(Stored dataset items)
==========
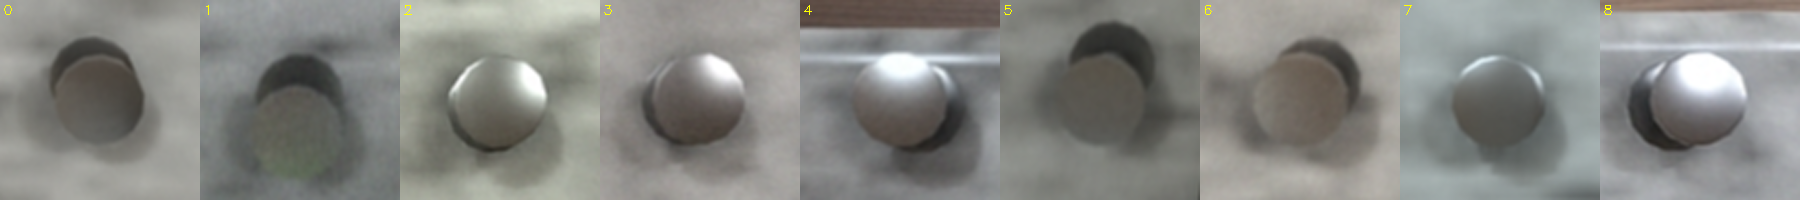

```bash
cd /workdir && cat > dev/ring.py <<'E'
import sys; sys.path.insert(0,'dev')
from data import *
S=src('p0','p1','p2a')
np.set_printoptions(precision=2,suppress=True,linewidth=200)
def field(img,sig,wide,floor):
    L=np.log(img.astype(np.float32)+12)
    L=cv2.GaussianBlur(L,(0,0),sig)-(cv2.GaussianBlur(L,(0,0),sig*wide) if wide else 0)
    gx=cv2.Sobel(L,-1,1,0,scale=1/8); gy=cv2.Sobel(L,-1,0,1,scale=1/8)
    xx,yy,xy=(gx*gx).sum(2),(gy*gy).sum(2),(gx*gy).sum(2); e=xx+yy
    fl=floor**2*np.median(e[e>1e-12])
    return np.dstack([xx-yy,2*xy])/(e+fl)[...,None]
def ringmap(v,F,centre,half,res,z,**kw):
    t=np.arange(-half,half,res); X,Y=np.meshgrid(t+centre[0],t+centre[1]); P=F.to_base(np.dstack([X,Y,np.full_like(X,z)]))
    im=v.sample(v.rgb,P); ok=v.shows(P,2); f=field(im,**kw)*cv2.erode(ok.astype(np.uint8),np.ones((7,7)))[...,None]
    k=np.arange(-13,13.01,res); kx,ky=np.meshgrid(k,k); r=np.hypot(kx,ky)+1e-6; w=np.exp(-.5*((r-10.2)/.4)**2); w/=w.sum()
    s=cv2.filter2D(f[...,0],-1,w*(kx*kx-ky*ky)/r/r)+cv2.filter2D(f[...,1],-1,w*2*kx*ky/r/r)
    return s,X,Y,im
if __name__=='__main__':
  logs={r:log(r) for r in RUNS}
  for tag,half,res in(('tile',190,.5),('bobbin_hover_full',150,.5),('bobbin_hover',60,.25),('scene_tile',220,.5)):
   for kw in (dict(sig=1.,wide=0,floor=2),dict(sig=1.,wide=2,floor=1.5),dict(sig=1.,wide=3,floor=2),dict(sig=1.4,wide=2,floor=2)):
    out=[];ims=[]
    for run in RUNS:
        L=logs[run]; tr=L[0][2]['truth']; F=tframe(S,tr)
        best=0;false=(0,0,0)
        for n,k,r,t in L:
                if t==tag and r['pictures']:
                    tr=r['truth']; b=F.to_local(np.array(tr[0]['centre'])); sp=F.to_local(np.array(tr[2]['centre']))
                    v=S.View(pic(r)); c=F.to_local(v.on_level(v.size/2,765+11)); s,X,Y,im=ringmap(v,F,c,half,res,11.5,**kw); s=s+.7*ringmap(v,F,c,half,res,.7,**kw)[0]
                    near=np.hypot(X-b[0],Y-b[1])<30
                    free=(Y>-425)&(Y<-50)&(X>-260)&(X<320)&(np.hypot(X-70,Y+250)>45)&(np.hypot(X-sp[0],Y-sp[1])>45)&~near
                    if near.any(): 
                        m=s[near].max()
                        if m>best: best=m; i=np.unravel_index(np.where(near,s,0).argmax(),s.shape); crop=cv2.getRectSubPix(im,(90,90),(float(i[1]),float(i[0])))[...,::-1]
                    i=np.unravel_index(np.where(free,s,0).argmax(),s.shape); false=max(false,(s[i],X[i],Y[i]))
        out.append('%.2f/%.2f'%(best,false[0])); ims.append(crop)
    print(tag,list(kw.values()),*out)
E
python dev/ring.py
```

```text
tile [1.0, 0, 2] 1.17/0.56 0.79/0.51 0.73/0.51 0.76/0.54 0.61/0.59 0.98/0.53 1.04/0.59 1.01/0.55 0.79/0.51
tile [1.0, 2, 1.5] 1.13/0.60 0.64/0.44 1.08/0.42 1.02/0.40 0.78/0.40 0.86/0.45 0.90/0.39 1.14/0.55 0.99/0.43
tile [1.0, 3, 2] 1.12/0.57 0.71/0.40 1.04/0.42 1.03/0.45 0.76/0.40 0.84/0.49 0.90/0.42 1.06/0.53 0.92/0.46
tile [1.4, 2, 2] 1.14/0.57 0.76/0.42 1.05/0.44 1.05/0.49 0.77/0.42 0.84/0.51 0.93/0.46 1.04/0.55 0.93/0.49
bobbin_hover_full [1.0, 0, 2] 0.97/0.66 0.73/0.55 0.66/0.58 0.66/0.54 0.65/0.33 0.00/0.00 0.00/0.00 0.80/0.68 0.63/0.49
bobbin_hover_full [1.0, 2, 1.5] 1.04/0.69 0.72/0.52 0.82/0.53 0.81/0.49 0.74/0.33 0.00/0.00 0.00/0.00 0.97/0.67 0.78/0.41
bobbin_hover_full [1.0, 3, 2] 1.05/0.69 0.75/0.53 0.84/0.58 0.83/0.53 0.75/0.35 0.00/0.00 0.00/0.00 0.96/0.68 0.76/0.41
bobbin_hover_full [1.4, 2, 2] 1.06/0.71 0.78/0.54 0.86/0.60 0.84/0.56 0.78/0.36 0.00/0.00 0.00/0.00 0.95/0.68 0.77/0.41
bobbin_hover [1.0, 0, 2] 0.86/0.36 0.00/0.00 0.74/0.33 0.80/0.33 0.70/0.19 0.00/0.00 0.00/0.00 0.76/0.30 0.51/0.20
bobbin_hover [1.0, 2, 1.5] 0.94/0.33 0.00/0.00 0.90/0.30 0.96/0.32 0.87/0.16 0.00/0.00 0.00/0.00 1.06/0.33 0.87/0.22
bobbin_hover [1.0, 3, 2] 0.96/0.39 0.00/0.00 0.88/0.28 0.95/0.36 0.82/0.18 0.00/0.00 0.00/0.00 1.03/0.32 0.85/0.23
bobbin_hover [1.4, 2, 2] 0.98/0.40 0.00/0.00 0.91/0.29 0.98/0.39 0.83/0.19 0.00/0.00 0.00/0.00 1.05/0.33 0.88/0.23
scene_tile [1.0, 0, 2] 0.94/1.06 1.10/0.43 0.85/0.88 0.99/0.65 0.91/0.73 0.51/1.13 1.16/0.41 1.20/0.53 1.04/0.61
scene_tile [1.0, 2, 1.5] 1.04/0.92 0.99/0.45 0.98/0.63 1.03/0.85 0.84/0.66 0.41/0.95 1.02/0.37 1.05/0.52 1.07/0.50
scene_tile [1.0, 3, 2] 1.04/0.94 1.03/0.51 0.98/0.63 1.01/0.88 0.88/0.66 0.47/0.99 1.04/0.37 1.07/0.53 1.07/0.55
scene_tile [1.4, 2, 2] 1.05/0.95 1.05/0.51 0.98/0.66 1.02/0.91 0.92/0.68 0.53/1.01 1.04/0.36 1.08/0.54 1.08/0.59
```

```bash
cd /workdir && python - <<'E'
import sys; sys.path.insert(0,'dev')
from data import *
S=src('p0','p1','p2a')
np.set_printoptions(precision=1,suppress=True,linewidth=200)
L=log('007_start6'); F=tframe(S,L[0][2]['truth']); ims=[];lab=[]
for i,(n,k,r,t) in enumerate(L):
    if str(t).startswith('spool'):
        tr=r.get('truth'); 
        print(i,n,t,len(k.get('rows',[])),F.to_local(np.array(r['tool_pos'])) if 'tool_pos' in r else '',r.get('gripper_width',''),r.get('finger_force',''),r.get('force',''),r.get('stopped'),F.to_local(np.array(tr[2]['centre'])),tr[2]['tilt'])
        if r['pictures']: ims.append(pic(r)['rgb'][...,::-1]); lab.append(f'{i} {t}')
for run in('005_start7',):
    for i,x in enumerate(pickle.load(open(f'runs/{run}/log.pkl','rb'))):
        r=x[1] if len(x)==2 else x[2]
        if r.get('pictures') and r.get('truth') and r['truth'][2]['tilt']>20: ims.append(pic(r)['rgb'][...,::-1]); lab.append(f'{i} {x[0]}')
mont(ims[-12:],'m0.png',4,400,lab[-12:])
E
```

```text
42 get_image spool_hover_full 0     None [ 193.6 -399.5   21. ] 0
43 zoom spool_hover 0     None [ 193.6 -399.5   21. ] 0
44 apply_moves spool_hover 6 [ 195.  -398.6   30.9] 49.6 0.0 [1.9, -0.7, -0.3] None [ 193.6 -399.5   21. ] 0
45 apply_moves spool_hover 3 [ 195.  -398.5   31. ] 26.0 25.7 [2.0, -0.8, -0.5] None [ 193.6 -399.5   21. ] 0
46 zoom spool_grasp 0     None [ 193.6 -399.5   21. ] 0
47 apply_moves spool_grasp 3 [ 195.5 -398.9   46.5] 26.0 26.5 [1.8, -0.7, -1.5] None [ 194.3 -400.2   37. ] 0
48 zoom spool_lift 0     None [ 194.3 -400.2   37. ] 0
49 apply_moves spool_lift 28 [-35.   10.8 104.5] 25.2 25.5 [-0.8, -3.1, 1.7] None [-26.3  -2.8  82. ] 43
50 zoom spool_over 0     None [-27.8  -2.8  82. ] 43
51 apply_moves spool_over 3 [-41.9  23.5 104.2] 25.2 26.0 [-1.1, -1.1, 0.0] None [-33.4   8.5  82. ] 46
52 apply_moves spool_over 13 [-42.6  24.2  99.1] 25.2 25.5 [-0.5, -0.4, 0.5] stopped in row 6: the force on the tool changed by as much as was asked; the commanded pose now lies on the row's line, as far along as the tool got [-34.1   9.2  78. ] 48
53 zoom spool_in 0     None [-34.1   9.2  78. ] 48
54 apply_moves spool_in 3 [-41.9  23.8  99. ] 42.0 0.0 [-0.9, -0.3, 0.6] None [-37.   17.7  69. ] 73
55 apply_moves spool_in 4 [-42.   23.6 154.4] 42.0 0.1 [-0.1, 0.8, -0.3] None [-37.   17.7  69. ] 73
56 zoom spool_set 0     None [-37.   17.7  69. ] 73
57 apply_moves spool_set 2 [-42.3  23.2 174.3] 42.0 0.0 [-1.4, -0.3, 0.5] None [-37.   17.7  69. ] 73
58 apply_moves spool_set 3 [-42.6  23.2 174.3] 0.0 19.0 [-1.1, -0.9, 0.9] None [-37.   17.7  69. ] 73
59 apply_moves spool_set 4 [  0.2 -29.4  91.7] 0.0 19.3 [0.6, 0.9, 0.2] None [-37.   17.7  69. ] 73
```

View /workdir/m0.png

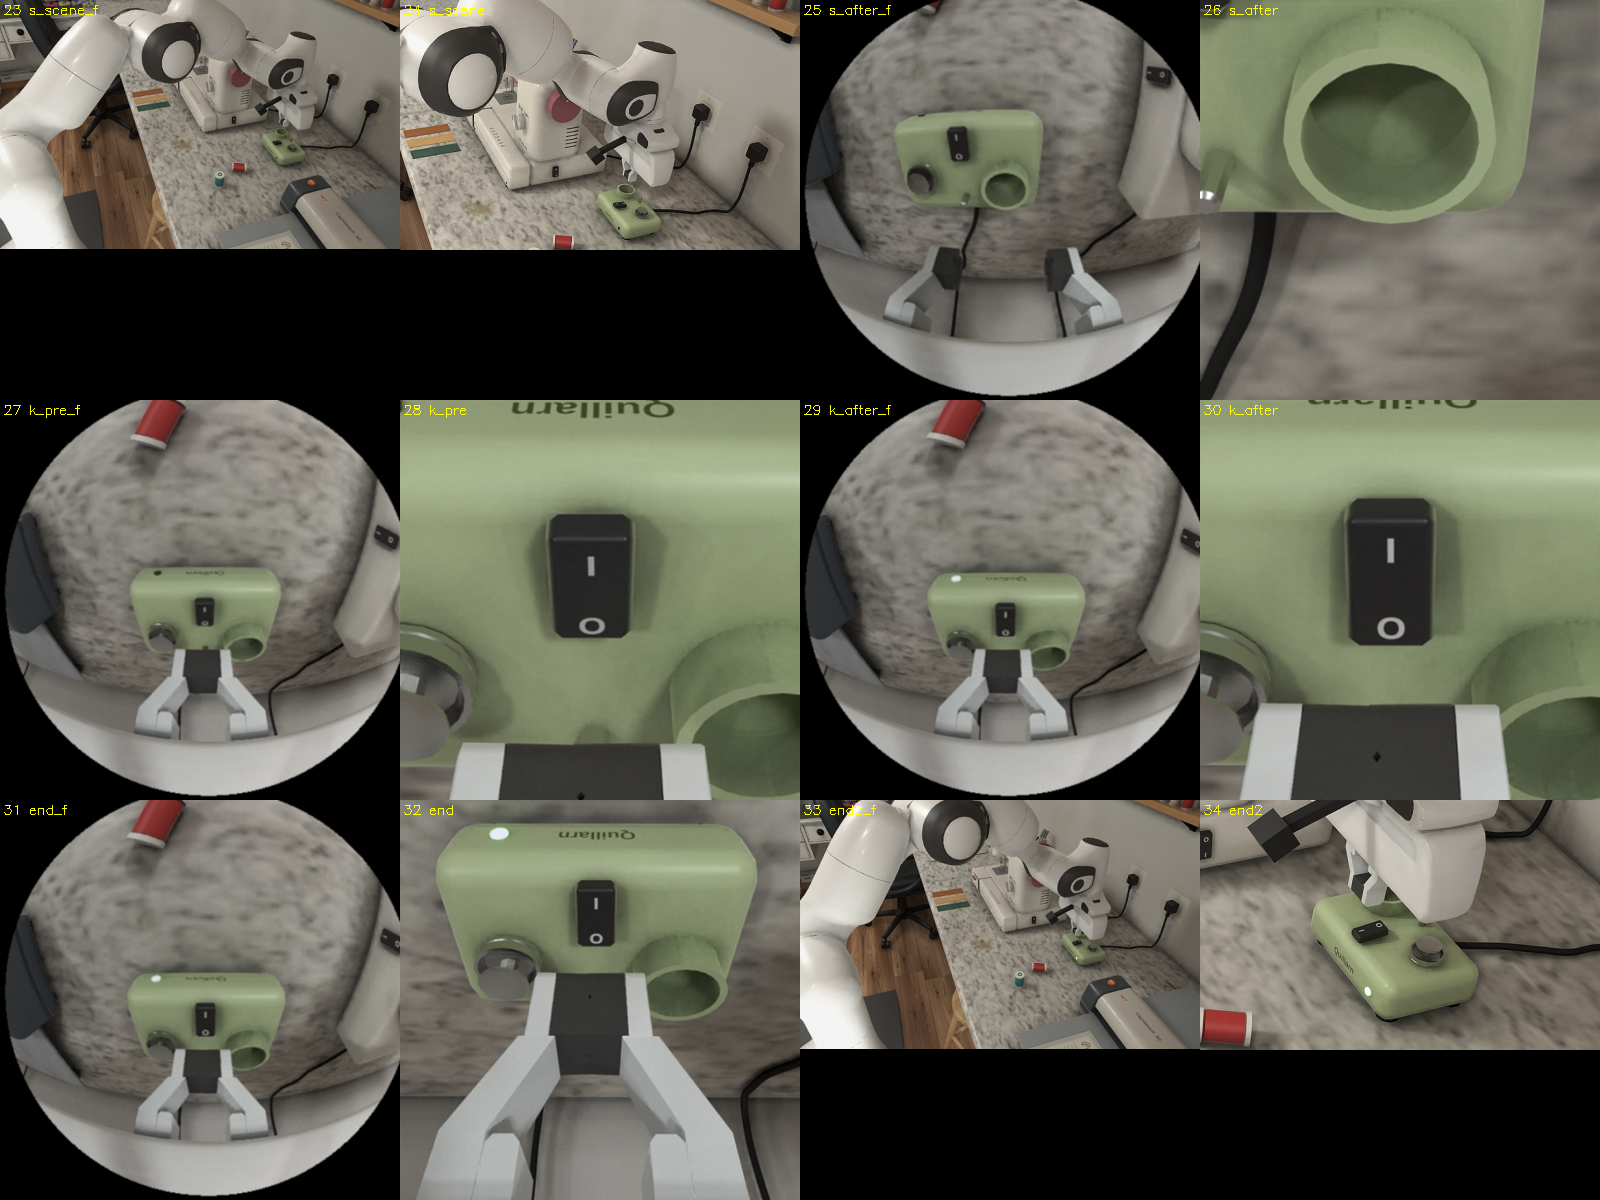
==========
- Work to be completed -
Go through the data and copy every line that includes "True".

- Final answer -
np.set_printoptions(precision=2,suppress=True,linewidth=200)
np.set_printoptions(precision=1,suppress=True,linewidth=200)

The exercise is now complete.